Eso de que fue asaltada en su buena fe y obligada a firmar un papel es un cuento que jamás le creerán la opinión pública y, menos, la Fiscalía, porque ninguno de los dos es tan bobo como para pensar que todo fue por un desinteresado acto de amor o, peor, por una presión o chantaje.
Sabido es que durante los tres y más años de convivencia con el señor Dávila, la modelo se dio la gran vida con su pareja que la halagó con óvolos y atenciones producto del patrimonio de su familia y este negocio —si así puede llamarse— iba a redundar en beneficios para que estos jóvenes pudieran continuar con los lujos que siempre tuvieron.
Es más, no fue una firma sino muchas las que Valerie estampó junto con su huella. Incluso cuando le fue aprobado el crédito, celebró esta coronación con un festejo del que participó alegremente.

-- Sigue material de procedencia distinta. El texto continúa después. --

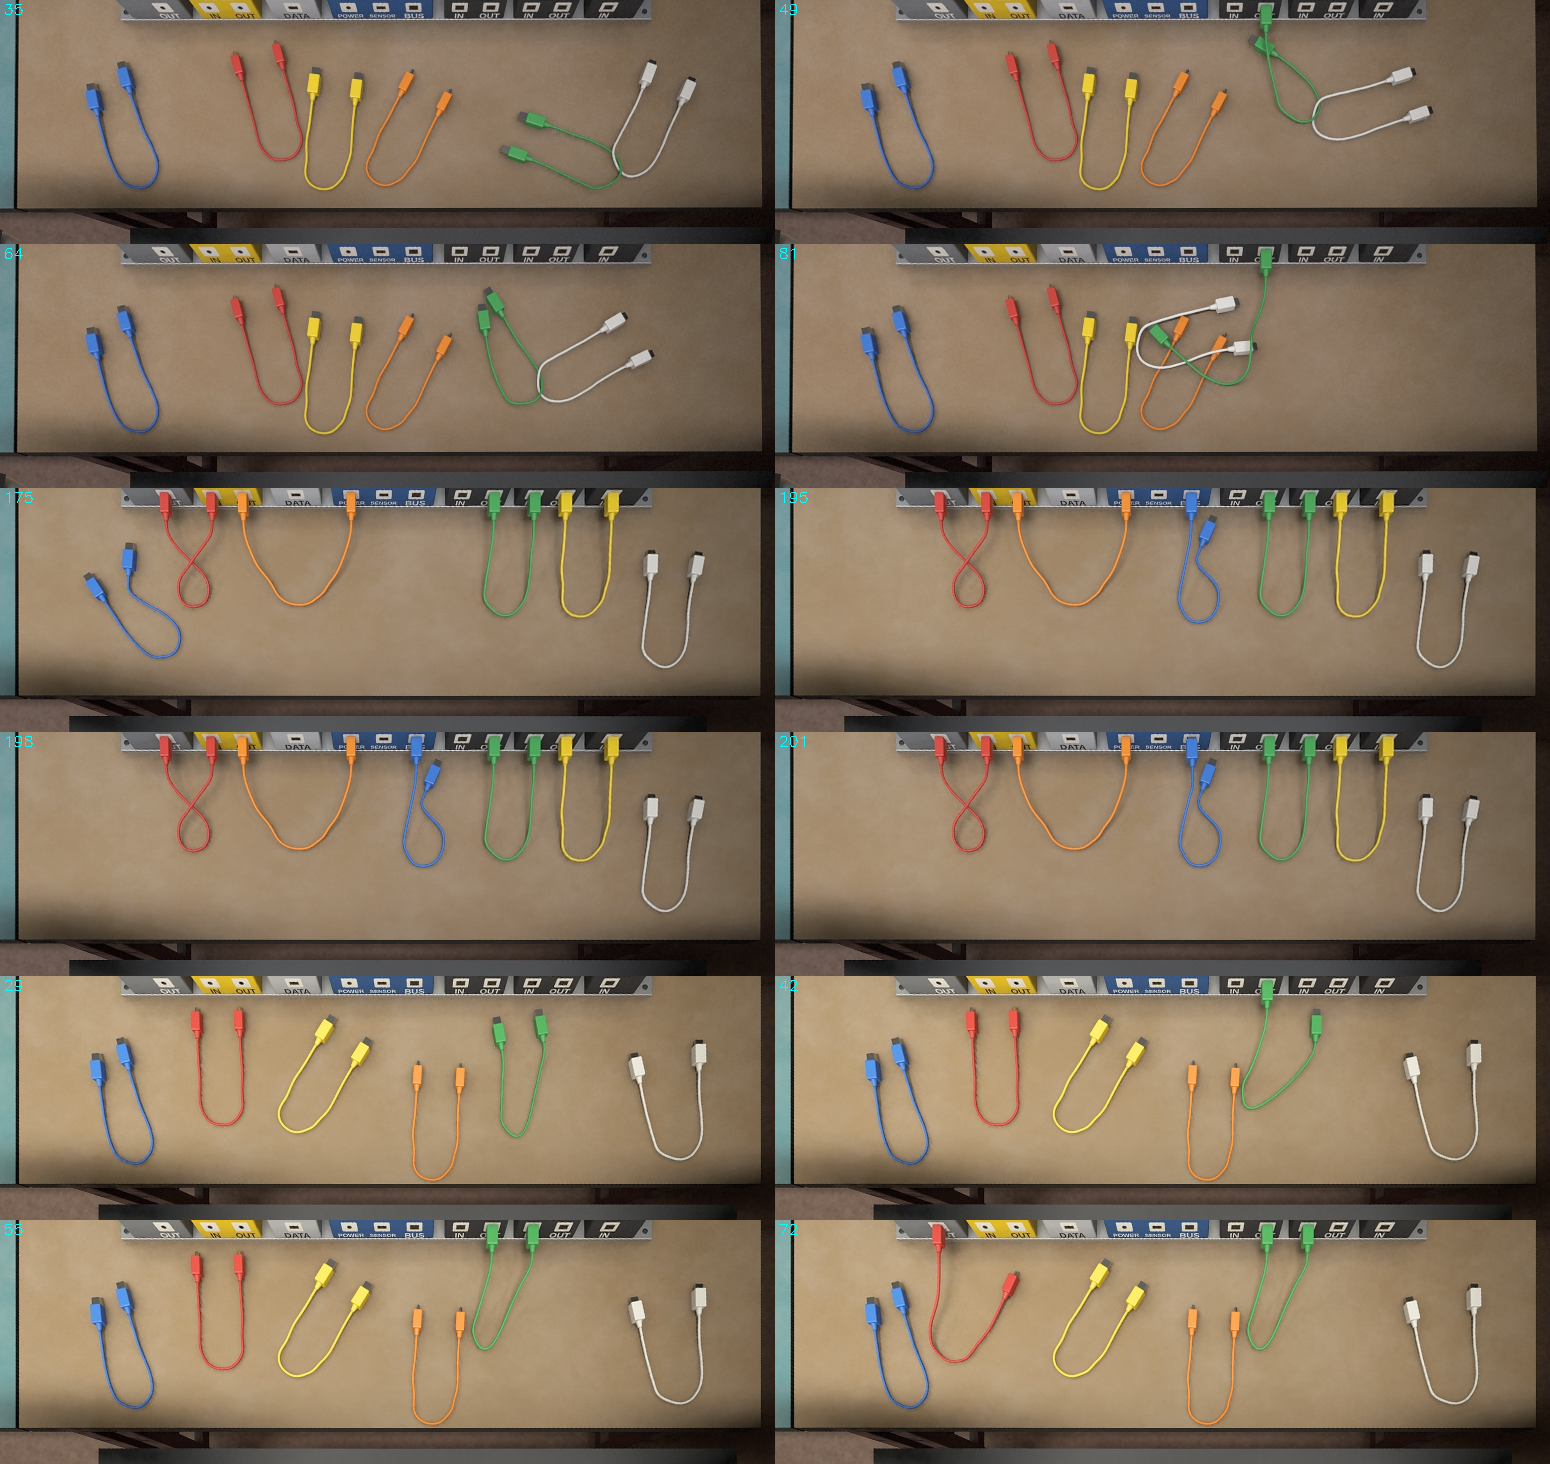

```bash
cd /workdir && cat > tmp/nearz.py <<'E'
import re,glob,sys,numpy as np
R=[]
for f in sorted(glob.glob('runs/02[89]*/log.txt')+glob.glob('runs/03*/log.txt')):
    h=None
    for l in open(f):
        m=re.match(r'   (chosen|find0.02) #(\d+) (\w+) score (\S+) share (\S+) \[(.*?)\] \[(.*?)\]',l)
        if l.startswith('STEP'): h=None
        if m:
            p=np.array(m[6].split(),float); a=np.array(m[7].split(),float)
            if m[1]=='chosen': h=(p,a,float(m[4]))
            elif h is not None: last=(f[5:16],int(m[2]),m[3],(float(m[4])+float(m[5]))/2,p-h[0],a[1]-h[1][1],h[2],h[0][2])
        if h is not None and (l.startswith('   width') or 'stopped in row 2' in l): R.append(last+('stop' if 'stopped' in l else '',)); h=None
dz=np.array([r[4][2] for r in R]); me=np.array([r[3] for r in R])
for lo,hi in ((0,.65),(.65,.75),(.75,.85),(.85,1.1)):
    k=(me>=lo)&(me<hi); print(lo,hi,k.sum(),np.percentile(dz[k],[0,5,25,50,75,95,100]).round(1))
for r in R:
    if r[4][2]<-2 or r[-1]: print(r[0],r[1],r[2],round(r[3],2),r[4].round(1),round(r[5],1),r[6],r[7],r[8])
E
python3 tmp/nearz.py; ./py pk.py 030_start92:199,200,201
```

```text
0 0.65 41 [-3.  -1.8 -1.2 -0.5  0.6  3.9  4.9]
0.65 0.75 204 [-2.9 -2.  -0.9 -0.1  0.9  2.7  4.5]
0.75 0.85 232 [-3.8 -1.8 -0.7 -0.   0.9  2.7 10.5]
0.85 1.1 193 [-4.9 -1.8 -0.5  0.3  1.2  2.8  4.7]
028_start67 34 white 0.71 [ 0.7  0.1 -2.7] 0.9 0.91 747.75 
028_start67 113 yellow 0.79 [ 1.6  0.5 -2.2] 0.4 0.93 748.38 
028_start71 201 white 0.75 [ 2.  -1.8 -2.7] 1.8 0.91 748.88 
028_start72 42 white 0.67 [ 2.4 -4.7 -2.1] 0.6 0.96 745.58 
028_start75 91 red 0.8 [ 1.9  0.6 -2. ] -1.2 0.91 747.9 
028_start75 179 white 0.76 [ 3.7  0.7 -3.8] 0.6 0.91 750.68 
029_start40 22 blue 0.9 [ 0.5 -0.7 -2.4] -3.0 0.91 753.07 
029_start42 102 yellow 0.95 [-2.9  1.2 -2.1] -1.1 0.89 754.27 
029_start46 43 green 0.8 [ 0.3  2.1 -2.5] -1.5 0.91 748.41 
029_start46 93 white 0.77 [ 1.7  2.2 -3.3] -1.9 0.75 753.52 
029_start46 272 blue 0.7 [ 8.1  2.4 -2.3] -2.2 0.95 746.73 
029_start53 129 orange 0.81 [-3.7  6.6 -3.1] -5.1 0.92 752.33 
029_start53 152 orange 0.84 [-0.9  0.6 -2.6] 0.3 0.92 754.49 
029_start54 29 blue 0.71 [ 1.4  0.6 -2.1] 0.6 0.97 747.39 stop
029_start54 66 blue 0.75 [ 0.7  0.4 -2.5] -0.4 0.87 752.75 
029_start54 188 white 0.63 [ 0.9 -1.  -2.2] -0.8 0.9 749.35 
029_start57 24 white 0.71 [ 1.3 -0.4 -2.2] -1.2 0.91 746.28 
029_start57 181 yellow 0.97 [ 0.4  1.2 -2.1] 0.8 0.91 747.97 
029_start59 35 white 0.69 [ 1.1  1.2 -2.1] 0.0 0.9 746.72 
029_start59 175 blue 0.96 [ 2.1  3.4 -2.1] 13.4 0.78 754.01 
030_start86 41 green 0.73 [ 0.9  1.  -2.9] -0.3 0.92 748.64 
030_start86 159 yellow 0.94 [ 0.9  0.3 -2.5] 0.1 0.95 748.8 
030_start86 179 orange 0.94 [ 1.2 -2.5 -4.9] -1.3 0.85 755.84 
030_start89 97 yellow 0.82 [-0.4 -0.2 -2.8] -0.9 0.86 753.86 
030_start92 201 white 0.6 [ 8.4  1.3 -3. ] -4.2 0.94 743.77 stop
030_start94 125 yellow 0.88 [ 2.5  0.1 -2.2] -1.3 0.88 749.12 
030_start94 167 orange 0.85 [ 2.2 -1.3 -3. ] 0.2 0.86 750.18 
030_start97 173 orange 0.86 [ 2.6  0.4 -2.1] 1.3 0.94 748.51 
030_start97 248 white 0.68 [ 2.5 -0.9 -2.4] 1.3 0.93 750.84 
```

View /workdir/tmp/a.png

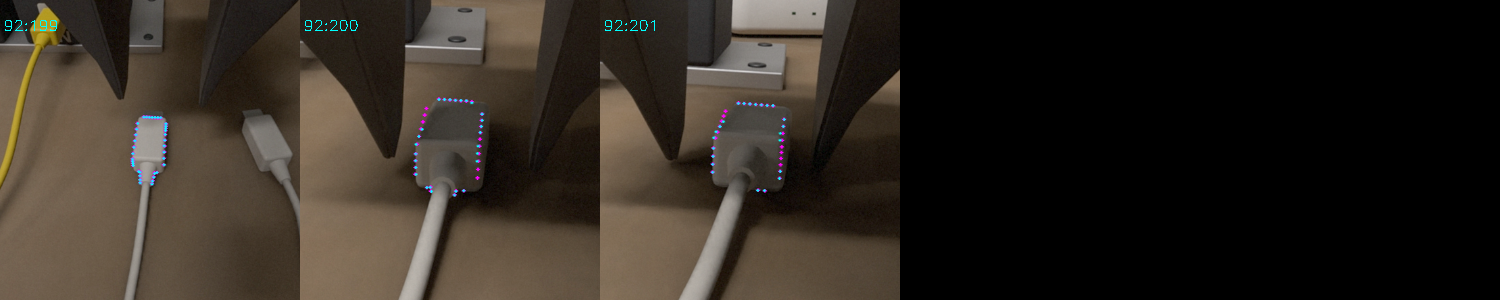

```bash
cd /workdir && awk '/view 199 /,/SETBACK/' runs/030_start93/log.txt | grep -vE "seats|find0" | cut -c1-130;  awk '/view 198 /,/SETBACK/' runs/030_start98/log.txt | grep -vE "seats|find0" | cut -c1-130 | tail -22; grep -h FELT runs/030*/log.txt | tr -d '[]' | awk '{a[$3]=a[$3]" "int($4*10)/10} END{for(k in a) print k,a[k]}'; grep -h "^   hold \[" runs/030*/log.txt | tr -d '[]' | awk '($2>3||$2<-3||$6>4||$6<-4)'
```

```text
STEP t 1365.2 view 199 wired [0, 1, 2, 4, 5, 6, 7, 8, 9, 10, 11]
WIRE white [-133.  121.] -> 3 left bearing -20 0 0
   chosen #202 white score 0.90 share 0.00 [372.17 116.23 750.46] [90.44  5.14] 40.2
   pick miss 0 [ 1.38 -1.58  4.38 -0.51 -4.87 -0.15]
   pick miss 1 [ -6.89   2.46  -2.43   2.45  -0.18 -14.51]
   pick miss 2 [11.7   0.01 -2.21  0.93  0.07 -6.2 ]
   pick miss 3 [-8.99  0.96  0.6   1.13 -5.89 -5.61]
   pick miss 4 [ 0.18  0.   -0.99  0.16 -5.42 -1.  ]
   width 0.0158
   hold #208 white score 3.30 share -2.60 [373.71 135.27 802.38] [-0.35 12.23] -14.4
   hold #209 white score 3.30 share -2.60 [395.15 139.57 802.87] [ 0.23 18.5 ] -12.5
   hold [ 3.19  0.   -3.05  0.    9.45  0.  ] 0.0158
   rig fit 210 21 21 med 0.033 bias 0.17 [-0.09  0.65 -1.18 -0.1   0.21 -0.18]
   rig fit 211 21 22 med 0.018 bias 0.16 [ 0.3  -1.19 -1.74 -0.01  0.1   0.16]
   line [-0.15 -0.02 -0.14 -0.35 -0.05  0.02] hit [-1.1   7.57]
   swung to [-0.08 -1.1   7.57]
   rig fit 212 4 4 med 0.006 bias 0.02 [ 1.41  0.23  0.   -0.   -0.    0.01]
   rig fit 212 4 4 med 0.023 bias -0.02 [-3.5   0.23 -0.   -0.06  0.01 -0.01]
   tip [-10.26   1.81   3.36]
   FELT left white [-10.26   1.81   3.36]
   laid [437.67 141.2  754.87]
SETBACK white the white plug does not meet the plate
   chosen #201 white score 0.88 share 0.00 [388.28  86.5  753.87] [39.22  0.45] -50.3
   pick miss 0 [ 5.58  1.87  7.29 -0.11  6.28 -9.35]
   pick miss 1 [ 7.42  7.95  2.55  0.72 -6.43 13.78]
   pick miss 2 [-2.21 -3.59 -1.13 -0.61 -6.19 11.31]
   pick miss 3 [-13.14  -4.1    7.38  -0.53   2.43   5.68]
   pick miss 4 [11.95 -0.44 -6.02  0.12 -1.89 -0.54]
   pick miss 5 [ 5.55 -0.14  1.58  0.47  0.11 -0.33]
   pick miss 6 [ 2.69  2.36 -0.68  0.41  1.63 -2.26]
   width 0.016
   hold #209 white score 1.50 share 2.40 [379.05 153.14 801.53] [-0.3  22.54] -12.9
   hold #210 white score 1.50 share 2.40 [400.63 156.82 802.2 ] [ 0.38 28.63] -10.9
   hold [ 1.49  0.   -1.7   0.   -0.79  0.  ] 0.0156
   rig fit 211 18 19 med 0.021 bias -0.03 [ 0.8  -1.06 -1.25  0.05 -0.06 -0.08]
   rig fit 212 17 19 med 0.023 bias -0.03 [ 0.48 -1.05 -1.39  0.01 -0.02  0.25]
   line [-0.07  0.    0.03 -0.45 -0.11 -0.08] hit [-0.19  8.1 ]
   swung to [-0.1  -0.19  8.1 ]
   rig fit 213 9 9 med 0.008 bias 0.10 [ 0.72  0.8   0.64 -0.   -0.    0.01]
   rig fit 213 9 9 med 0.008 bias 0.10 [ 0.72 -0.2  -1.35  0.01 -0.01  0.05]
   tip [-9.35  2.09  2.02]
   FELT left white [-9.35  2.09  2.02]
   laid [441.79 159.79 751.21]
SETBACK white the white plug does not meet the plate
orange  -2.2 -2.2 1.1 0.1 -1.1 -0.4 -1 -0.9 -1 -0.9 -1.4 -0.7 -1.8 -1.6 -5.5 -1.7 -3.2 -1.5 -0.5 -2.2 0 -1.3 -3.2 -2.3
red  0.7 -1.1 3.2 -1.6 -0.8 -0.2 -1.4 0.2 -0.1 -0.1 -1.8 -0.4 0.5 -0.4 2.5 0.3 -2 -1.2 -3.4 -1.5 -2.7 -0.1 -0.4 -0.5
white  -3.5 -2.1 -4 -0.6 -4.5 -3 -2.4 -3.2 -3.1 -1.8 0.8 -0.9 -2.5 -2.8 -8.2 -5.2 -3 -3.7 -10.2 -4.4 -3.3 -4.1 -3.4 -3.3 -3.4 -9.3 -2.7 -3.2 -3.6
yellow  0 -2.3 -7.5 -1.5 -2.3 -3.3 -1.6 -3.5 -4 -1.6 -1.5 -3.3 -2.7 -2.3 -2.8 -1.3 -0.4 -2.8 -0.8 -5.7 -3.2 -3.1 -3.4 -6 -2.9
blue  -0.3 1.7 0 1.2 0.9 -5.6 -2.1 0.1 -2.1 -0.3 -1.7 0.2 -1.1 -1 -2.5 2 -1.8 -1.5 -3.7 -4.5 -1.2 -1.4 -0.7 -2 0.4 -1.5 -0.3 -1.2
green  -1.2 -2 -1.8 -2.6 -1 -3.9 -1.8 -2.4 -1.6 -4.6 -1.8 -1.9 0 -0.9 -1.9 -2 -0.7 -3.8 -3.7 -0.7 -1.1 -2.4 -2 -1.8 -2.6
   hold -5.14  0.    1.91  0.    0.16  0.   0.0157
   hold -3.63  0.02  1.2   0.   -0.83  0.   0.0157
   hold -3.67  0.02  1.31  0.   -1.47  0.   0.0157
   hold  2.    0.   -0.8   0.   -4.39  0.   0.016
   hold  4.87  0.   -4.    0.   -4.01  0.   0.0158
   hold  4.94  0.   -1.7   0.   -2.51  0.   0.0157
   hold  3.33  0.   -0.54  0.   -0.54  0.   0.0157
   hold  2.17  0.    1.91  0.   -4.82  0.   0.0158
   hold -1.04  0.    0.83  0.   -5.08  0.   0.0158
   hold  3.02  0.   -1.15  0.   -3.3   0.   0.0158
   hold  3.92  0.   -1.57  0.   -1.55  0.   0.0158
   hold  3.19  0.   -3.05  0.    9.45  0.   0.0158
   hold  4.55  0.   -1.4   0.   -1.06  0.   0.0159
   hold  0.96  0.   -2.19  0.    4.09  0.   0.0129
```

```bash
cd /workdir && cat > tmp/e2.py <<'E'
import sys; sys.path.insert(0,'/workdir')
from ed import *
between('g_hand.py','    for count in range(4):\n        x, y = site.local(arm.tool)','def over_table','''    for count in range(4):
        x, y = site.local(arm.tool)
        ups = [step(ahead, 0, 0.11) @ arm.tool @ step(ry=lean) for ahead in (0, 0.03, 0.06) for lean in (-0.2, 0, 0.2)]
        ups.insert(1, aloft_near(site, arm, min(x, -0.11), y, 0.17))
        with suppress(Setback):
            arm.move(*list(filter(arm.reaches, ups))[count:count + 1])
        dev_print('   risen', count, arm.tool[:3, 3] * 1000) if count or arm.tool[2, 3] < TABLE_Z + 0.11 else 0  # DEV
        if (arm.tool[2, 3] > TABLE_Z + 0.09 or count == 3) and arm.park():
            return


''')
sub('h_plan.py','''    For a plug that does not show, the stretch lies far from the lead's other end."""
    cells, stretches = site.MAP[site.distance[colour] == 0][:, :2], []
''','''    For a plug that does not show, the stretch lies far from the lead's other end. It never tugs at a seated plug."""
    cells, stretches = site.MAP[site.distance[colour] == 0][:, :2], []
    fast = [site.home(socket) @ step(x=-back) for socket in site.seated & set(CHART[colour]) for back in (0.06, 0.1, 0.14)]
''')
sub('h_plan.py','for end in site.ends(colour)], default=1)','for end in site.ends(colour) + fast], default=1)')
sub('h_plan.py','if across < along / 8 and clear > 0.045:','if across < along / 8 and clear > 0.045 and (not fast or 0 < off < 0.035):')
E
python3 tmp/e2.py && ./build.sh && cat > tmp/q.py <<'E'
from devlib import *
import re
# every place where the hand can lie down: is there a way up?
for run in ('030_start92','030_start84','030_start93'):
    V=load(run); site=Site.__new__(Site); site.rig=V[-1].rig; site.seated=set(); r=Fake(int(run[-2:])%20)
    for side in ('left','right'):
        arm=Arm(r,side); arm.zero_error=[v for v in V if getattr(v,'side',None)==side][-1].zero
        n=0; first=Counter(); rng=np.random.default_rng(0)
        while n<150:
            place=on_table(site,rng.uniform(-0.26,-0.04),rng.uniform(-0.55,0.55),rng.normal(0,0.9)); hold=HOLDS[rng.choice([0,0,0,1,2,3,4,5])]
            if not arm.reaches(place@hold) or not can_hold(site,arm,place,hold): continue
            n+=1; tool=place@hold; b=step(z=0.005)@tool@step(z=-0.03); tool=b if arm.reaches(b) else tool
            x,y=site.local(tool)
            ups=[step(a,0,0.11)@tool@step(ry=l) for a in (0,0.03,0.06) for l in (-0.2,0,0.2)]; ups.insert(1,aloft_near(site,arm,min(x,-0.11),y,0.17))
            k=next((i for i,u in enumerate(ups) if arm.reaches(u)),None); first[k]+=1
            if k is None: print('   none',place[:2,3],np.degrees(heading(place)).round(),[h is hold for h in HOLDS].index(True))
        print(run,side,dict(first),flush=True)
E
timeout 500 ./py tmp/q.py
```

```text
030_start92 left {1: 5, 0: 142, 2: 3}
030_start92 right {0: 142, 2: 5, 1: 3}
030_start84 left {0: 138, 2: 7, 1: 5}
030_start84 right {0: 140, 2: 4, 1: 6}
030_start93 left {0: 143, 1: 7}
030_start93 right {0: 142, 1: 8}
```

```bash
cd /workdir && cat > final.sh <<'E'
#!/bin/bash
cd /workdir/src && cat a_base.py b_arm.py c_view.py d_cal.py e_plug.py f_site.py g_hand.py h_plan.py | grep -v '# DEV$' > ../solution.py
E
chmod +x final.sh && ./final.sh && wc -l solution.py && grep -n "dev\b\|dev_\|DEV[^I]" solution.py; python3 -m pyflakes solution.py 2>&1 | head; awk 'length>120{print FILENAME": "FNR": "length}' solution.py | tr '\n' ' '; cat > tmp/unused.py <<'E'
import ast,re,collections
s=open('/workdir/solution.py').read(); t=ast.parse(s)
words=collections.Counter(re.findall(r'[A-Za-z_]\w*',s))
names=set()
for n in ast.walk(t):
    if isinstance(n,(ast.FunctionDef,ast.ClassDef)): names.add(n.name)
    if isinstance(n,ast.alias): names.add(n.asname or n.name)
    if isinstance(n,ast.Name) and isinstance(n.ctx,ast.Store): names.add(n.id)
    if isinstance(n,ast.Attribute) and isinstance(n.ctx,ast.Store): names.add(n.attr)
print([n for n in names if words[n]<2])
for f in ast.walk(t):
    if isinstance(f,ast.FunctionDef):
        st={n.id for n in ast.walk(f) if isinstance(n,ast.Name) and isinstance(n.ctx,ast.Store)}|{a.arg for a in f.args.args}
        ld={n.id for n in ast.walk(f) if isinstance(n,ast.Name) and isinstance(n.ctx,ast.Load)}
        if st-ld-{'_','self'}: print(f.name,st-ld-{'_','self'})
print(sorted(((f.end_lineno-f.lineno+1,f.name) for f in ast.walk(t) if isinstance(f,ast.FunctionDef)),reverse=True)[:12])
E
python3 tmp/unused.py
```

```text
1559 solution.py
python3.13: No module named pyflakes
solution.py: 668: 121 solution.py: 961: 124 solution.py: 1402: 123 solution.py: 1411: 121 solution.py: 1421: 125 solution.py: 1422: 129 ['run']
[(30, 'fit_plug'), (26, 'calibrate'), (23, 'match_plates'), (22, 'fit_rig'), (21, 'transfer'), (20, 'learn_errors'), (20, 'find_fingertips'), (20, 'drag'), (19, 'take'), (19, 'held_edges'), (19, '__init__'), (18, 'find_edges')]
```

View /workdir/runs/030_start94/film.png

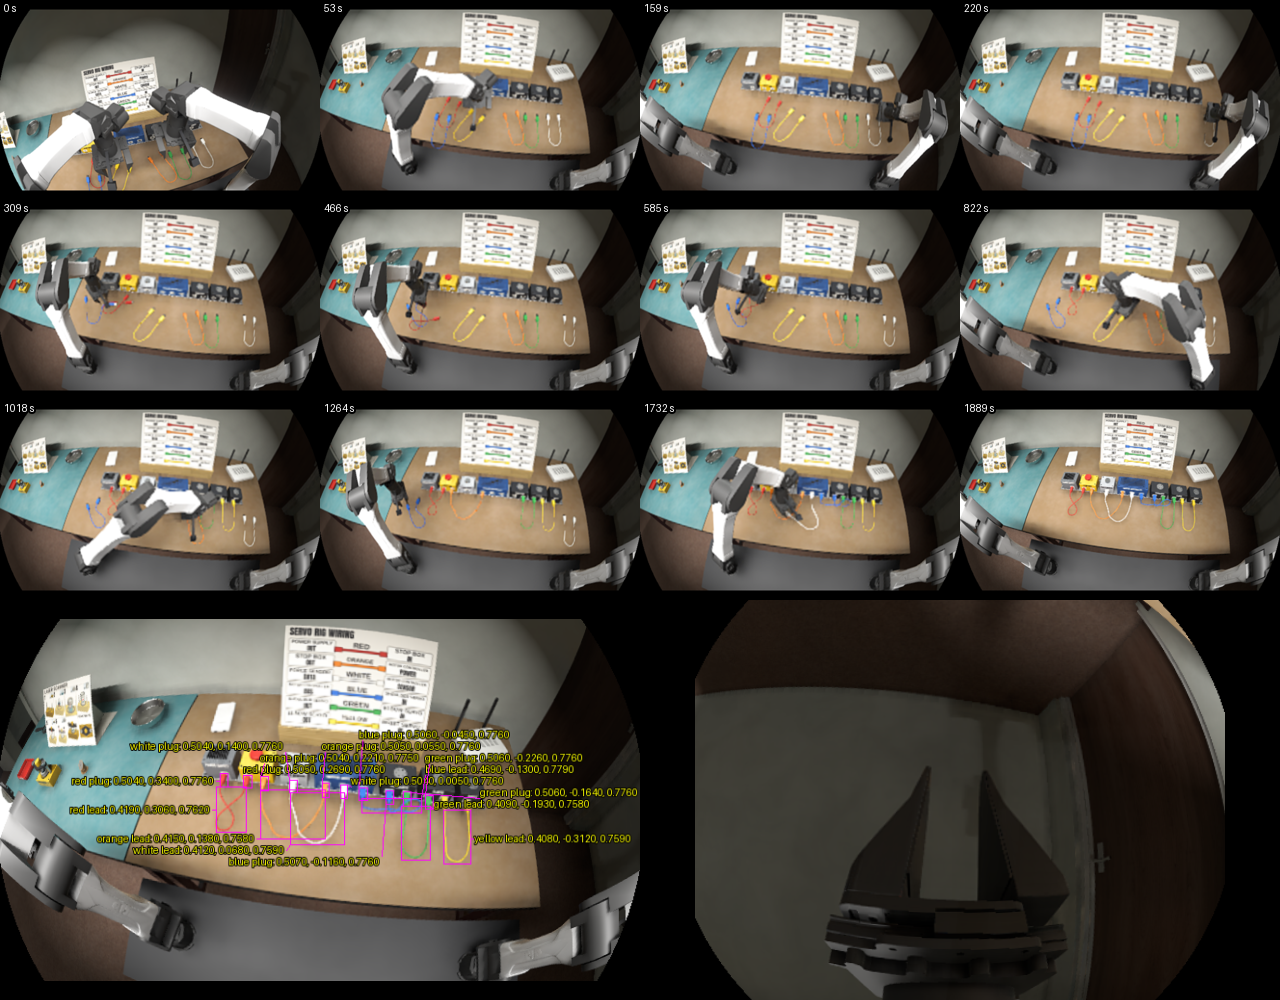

Y ahora cuando se arma el problema la Valerie abandona a su amado como ciertos roedores cuando naufraga la embarcación y sale a gritar a los cuatro vientos que fue asaltada en su buena fe y engañada por su socio sentimental. Ah y que ella es una mansa paloma, boba quizás, y que fue por culpa del amor, amor que curiosamente se le acabó cuando debió devolver los millones que le habían dado.
Sí, suena a novela rosa, a chisme de peluquería, a lo que quieran, pero fue ella precisamente y ahora sí —asesorada por sus hábiles abogados— cuando decide hablar porque su novio o amante o lo que sea, dice que la dejó sola en el problema.
¿Quién va a creer —repito— semejante novelón? Que una exreina, adoctrinada por el Concurso Nacional de Belleza, con papá que ahora la acompaña, con amistades prestantes haya hecho las cosas sin conocimiento de causa, es como para la segunda parte de Los caballeros las prefieren brutas.
Sabía y requetesabía y si no hubiera pasado lo que pasó, andaría manicogida con el amor de su vida, el que manifiesta ahora que la traicionó.